Yaklaşık 600 TEB olan yıllık enerji tüketimimizi ilk yıl olan 2013 için %8, ikinci yıl da ve takip eden yıllarda ise oluşturmuş olduğumuz stratejik planlara bağlı olarak düşürmeyi planlıyoruz. Enerji verimliliği konusundaki hedefimiz sadece maliyetlerin düşürülmesine odaklı bir tasarruf anlayışından çıkarak, üretkenliği ve çevreyi gözeten verimlilik kavramı ile birlikte yüksek katma değerli ürünlere yönelen enerji yönetim anlayışını hayata geçirmek. Bu konudaki politikamızI ürettiğimiz mobilyaları mümkün olan en az enerjiyi tüketerek üretmek, bu yolla da müşterilerimizi ve çevreyi korumak, verimliliğimizi üst seviyede tutarak ekonomiye katkı sağlamak şeklinde açıklayabiliriz.

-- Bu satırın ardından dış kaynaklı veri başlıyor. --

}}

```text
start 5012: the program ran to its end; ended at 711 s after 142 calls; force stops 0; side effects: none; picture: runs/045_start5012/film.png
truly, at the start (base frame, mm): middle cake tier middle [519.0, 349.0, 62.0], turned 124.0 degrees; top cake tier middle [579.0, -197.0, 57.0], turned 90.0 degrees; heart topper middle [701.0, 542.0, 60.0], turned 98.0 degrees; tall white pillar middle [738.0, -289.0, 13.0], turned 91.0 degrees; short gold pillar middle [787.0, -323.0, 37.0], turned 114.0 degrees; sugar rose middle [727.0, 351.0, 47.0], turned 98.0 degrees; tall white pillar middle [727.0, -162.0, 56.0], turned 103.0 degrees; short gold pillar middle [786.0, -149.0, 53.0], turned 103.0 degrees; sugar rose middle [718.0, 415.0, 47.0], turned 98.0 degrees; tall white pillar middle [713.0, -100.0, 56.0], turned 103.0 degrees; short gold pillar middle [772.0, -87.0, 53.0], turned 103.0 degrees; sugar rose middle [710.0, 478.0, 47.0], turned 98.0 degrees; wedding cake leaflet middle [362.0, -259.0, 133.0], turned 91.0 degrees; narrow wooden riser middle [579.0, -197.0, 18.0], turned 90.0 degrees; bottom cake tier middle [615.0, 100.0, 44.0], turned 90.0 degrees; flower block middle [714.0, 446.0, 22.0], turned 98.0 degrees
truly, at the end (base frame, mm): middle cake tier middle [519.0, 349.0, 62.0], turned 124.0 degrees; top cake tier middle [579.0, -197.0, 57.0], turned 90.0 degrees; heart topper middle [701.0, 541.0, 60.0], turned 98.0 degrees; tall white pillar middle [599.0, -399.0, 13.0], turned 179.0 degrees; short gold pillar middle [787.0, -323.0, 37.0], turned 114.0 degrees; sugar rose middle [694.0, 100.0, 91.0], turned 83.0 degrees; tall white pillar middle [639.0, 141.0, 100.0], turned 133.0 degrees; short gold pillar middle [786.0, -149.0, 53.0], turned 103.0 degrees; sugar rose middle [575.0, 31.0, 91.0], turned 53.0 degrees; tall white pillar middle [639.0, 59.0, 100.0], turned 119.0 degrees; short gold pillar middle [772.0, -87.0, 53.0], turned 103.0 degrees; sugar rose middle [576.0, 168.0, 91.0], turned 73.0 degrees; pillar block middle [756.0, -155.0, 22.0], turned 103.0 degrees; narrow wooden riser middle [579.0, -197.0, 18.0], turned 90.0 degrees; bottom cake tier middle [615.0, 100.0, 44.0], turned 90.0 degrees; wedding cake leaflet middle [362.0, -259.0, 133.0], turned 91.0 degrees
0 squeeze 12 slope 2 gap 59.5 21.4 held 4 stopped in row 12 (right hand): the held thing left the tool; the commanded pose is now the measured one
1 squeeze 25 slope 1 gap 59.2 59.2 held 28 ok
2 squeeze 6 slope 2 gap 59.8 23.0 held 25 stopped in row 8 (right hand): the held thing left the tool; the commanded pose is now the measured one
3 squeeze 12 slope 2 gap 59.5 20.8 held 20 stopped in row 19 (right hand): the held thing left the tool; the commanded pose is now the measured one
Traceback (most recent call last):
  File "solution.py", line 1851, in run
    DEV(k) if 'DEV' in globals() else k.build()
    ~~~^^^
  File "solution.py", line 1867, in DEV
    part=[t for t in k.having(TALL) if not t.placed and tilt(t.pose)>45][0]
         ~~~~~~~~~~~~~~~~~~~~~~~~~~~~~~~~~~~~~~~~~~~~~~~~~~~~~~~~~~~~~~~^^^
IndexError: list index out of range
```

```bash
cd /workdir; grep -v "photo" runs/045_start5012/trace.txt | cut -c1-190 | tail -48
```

Enerji maliyetlerinizi düşürmek için otomasyon sistemlerine ne oranda başvuruyorsunuz?
Doğtaş olarak üretim hatlarımızda ve yardımcı tesisler bölümümüzde tükettiğimiz enerjimizi en ideal şekilde kullanmak için otomasyondan faydalanılıyor. Hava tüketimini izlemek için kurmuş olduğumuz otomasyon sistemi sayesinde 2012 yılının ilk 6 ayındaki hava kaçak oranımız şuan itibariyle %45 azalmış durumda. Bu otomasyon sistemi sayesinde aynı zamanda enerji tüketimimiz de azaldı.
Eski sistemleri daha verimli hale getirmek için otomasyon çalışmaları sürekli devam ediyor. Yeni yapacağımız yatırımlarda ve revizyon çalışmalarında bu yönde değerlendirme yaparak, kendi işletme giderlerimizi de düşürmeye çalışıyoruz.